The Diplomat
Former U.S. Secretary of State Hillary Rodham Clinton and U.S. Ambassador to Spain, Julissa Reynoso, will participate next Friday in Barcelona in the main event of the 50th anniversary of the think tank Barcelona Centre for International Affairs (CIDOB).
Hillary Rodham Clinton, Secretary of State from 2009-2013 and the first woman to be a candidate for the presidency of the United States, will take part – on her first trip to Barcelona – in the dialogue A life in global politics, together with the Director of CIDOB, Pol Morillas. The event will be held on Friday, 2 June at 5:30 p.m., and will feature institutional interventions by Antoni Segura, President of CIDOB, and Ambassador Julissa Reynoso. Hillary Clinton will be received in audience on Wednesday 31 June by His Majesty the King at the Zarzuela Palace.

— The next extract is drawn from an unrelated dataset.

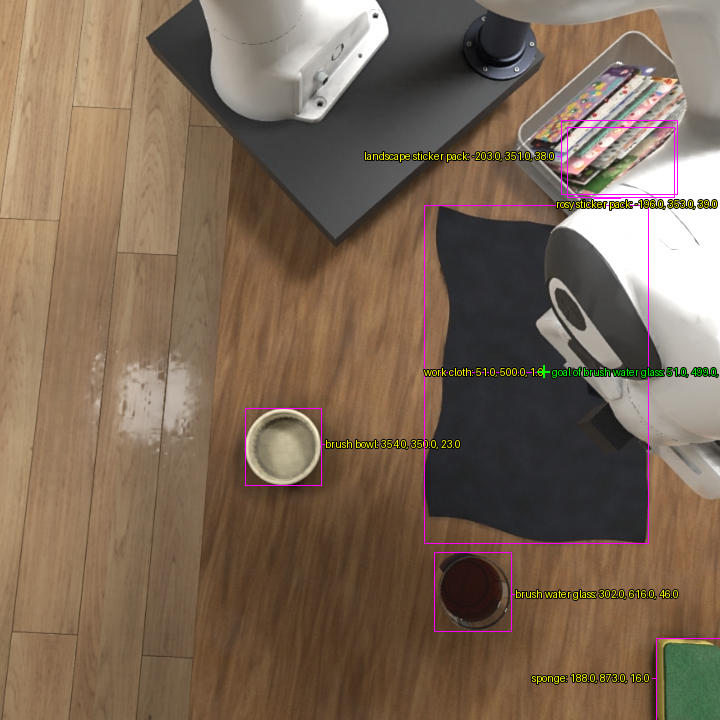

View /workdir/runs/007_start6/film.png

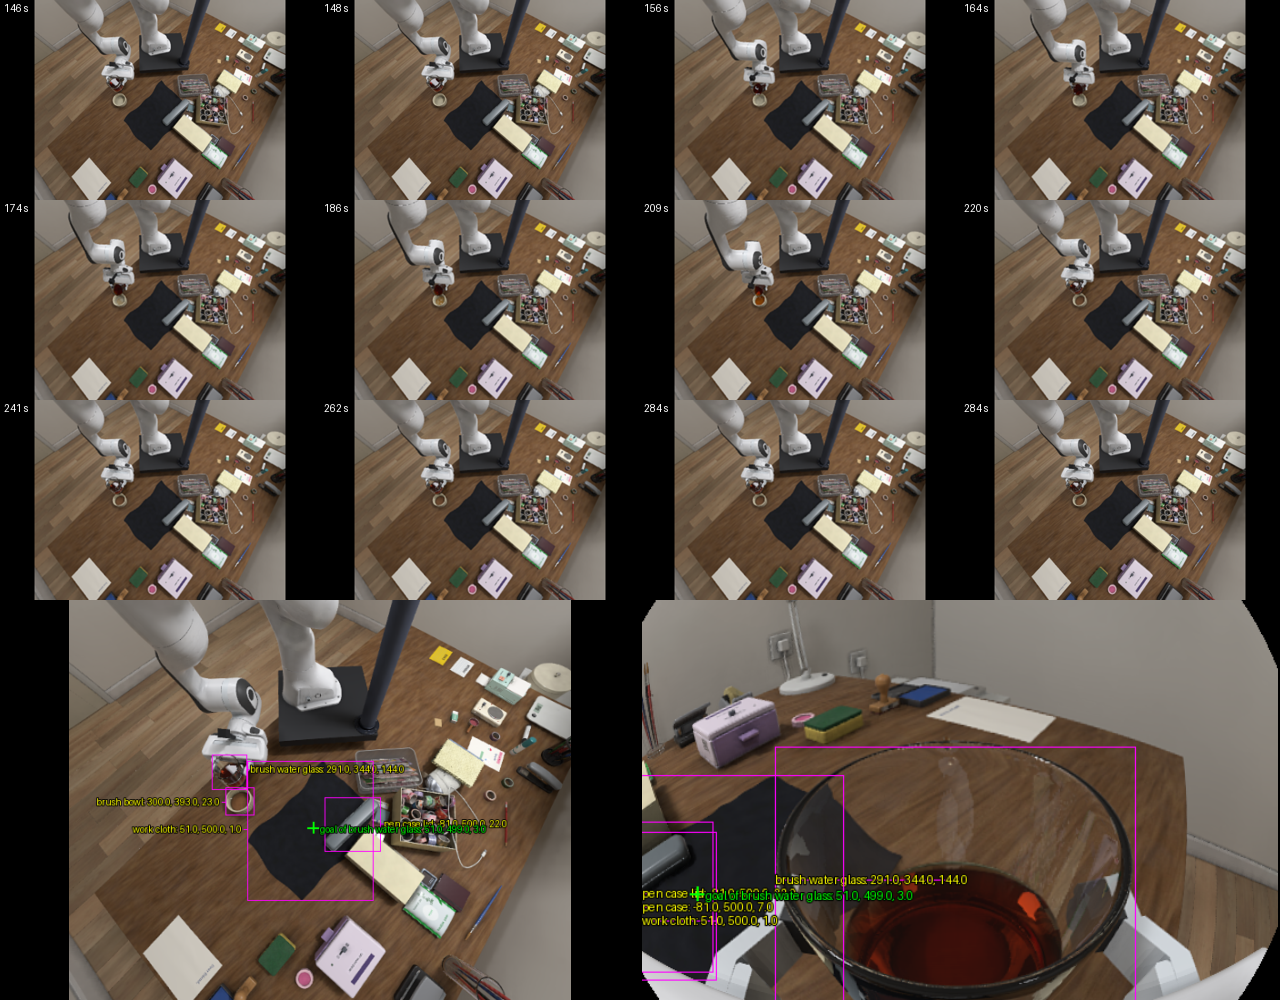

CIDOB was founded in 1973 by a group of citizens who had recently returned from Chile – among them the founder of the think tank, Josep Ribera – with the aim of creating an observatory of international events, particularly in Latin America. As an initiative born of civil society, and with the arrival of democracy, in 1979 CIDOB was constituted as a private foundation under the name Centre d’Informació i Documentació Internacionals a Barcelona, and currently as the Barcelona Centre for International Affairs.
“In its 50 years of history, CIDOB has witnessed the main events that have shaken Europe and the world, always with the desire to explain global politics and its impact on public and private institutions and on civil society, transcending the classic structures of international relations and making values, analysis, research and dissemination compatible,” the organisation stressed in a press release.
“Pioneer in the study of international relations and in the production of knowledge in this area through its publications, CIDOB is celebrating its 50th anniversary in a world marked by Russian aggression against Ukraine, post-pandemia, the global confrontation between great powers, the retreat of democracies and the climate crisis, among others, vindicating its role as an independent think tank, of prestige and reference in international issues, and with the will to continue explaining and offering plural visions of an international system in transformation”, it concluded.